The film opens with a scene of bourgeois decadence that would have turned Ceauşescu’s hair blue. Paul Hanganu (Mimi Brănescu) and Raluca (Maria Popistaşu) are lolling naked in bed, engaging in pillow talk and random fondling. Only a small bit of dialogue indicates that the pair may not be married; in response to a question Raluca asks about his daughter Mara (Saşa Paul-Szel), Paul says “we haven’t decided yet.”

Indeed, Paul, a bank loan officer in his 40s, is married to Adriana (Mirela Oprişor), an attorney, and Mara is 9 years old and in her “pink” phase. They are a very ordinary family living in a style that befits their professional class. They have everyday conversations and make everyday plans for the upcoming Christmas holiday. Shopping for a snowboard for Mara, they insist on getting one that is too big for her because the right-size one has a skeleton painted on it; they wouldn’t consider not getting her the present she asked for.

Paul’s affair is well hidden from Adriana, even though he thinks about little else and complains about time Raluca has set aside in the coming weeks to spend with her mother.

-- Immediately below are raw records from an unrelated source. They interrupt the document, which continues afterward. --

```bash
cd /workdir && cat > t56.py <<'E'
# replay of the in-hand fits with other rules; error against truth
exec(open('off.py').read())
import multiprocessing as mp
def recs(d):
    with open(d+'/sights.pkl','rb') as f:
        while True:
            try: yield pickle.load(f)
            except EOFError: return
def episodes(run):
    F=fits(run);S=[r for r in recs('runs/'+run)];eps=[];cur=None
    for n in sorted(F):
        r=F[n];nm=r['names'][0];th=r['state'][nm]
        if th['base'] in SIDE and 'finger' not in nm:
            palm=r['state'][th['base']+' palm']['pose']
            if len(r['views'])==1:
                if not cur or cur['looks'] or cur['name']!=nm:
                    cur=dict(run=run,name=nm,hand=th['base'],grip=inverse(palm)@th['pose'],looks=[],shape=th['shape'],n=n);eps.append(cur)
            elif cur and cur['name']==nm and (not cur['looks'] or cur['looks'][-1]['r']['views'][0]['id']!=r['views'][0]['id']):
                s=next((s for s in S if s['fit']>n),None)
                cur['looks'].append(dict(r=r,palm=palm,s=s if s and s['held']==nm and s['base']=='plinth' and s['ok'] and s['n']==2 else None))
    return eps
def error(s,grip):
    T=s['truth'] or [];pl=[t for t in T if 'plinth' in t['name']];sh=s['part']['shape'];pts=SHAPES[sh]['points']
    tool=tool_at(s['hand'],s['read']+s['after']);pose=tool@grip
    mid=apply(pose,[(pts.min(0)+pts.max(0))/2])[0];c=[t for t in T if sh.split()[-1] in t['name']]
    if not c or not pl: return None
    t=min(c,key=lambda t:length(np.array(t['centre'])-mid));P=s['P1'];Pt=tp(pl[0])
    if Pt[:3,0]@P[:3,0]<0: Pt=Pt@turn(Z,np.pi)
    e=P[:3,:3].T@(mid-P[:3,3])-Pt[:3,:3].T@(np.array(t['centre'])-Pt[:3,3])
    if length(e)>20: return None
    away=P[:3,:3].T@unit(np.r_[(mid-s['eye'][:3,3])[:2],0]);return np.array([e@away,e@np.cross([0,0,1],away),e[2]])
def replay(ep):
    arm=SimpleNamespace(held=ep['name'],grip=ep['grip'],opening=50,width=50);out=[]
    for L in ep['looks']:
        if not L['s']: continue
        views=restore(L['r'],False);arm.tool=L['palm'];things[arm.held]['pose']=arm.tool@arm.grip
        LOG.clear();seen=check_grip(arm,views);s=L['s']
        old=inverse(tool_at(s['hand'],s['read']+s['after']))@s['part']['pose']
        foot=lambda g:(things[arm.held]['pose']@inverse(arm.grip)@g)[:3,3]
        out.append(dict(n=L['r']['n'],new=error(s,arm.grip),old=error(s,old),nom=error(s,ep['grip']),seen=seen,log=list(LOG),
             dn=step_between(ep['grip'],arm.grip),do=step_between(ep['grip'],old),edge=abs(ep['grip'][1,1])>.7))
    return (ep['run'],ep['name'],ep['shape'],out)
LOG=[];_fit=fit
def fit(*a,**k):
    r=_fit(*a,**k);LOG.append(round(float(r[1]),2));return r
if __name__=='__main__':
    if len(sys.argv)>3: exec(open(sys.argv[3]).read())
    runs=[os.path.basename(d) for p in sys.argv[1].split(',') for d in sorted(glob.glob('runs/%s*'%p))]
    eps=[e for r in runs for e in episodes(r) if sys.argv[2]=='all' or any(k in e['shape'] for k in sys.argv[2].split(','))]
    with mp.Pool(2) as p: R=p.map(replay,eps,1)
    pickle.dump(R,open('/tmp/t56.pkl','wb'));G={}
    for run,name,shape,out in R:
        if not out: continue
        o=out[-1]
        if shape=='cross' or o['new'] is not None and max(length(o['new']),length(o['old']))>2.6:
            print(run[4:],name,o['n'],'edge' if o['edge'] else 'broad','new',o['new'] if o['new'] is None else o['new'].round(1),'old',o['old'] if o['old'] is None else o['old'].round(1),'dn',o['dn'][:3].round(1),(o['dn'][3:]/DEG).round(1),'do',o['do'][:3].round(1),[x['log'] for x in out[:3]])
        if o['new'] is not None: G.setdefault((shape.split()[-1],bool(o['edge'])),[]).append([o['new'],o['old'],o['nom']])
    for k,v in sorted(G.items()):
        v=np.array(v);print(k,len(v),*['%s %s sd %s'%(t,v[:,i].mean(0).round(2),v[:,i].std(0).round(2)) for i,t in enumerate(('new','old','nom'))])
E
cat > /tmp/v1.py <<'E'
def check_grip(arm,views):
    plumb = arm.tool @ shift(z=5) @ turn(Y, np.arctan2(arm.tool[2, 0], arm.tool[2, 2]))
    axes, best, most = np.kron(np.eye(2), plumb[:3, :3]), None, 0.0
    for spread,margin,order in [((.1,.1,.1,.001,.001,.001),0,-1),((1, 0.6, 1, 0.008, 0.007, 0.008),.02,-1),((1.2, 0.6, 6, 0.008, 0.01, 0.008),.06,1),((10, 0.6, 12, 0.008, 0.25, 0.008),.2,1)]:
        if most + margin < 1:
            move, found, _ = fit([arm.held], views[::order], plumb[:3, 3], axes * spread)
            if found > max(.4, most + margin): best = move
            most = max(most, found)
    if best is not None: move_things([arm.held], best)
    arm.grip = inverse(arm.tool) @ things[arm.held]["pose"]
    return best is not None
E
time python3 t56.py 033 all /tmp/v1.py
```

All that changes when despite Paul’s attempts to dissuade her, Adriana insists on meeting him at the dentist’s, where Mara is being fitted for temporary braces. Naturally, Raluca is the dentist. Perhaps the lovers met over Mara’s teeth, or perhaps he’s just throwing business her way as an act of love and trust. He’ll come to regret his largesse, as Adriana questions the necessity for the appliance and then scrutinizes Raluca as she works to get an impression of Mara’s teeth. Raluca beats a hasty retreat to her mother’s, determined, she tells Paul when he follows her there, to end their affair. Instead, Paul comes clean to Adriana and says he wants to be with Raluca. They spend one last, tense Christmas together at Paul’s parents’ home, decide when they’ll tell Mara and their families about their split, and close the film listening to some offscreen carolers in the foyer after Paul has placed the Christmas presents hidden from Mara under the tree.

Films of family collapse are frequently set during the holidays, for when else is harmony more demanded, and when more do we feel we deserve to give ourselves a present. This particular collapse revolves around Paul’s wants. Unwilling to be separated from Raluca, he simply follows her, forces her disapproving mother (Carmen Lopăzan) to ask him into her home when he can’t reach Raluca on her cellphone, returns home after feeling confident that Raluca wants to be with him to tell Adriana he’s in love and wants out, and then moves directly into Raluca’s small apartment. Adriana’s meltdown includes telling him that he’ll never see Mara again and to “get her to make you another one,” only to hear him say “I don’t know if I want that.” Raluca is 26 and may want children, but that doesn’t seem to figure into Paul’s thinking. And when I saw him move through her apartment, frowning at and straightening her unmade bed and throwing her scattered clothes to the side to make room for a wardrobe his cohort in midlife crisis Cristi (Dragoş Bucur) comes over to assemble, I saw a bad end to the relationship. Although Raluca seems to be with Paul as part of a daddy fixation—her father is absent from the picture—she’ll soon outgrow her need to be bossed around.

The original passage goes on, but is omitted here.